New York, Sep 25 (IANS) Former UN Secretary General Ban Ki-moon has denounced the US healthcare system as politically and morally wrong, and urged American leaders to enact publicly-financed healthcare as a "human right".
Ban made the comments on Monday in an exclusive interview with the Guardian in New York, as part of his work with The Elders, a group founded by the late anti-apartheid revolutionary Nelson Mandela to work on issues of global importance, including universal health coverage.
The US has the world's most expensive health system, accounting for nearly one-fifth of American gross domestic product and costing more than $10,348 per American.
The UK, in comparison, spends a little under 10% per cent of the GDP, according to the latest available statistics, and healthcare is free at the point of delivery.
"It's not easy to understand why such a country like the US, the most resourceful and richest country in the world, does not introduce universal health coverage," said Ban.
"Nobody would understand why almost 30 million people are not covered by insurance."
Failing to provide health coverage, he said, was "unethical" and "politically wrong, morally wrong".
He accused the "powerful" interests of pharmaceutical companies, hospitals and doctors that "inhibit the American government" from moving towards universal healthcare.
"This is for the people. Leaders are elected because they vowed that they would work for the people," Ban told the Guardian.
"They are abandoning people because they are poor, then these poor people cannot find a proper medical support."

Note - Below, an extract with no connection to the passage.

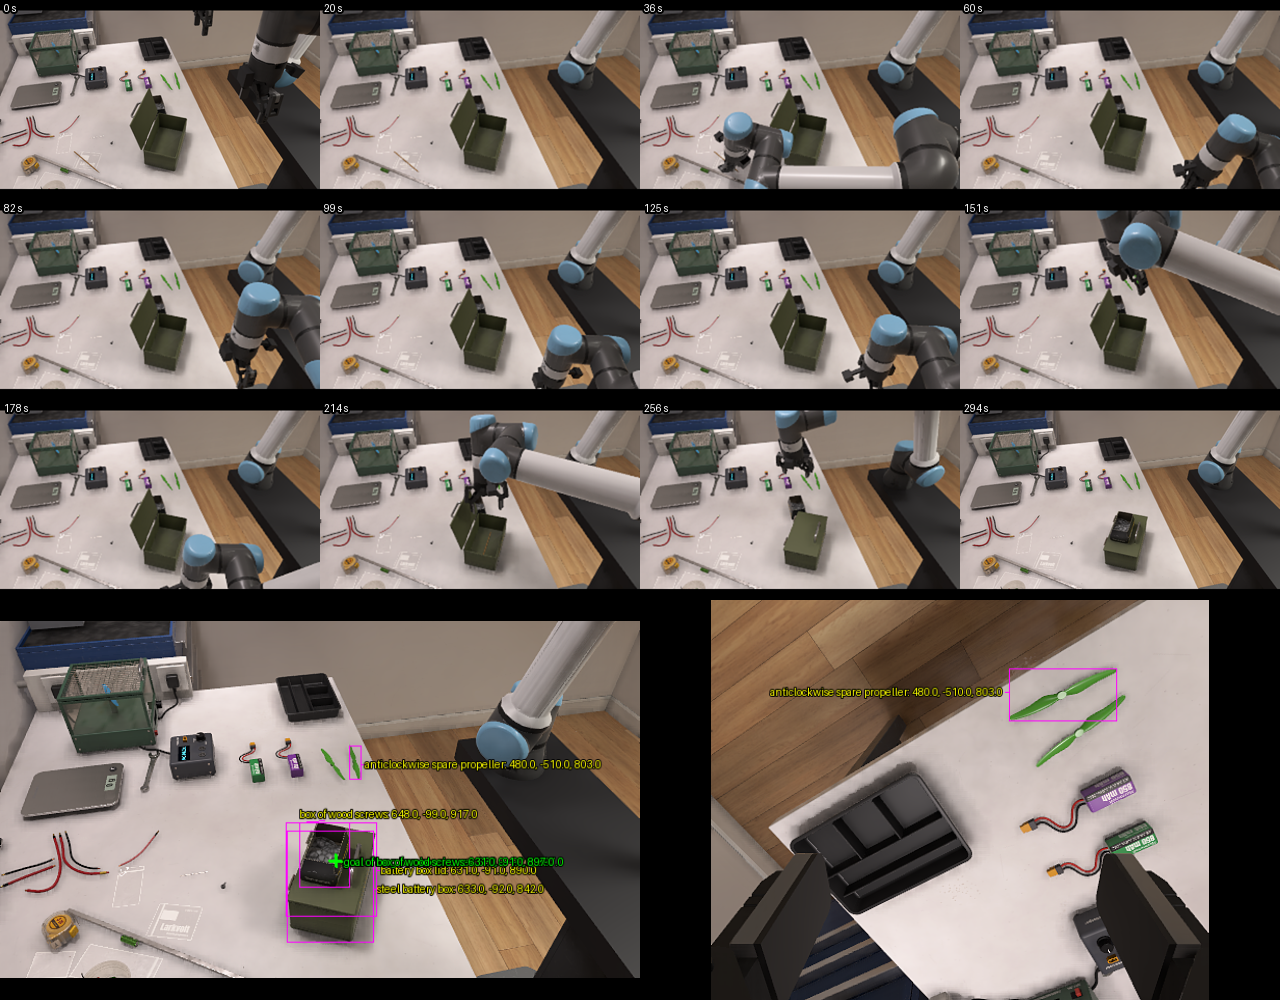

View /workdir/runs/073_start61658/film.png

Despite astronomical spending on health, millions in the US live entirely outside the health system, uninsured and unable to go to the doctor without incurring hundreds or thousands of dollars in debt.
Since President Donald Trump was elected, an additional 4 million people have lost health coverage, according to a recent survey by the Commonwealth Fund.
Health coverage has become a major issue ahead of the Congressional midterm elections in November, which are widely seen as a referendum on Trump's America.
Progressive Democrats have called for Congress to enact "Medicare-for-all", a proposal to expand the public health programme which covers all Americans older than 65.
Establishment Democrats have argued for expansion of Obamacare or the Affordable Care Act, former President Barack Obama's signature healthcare law.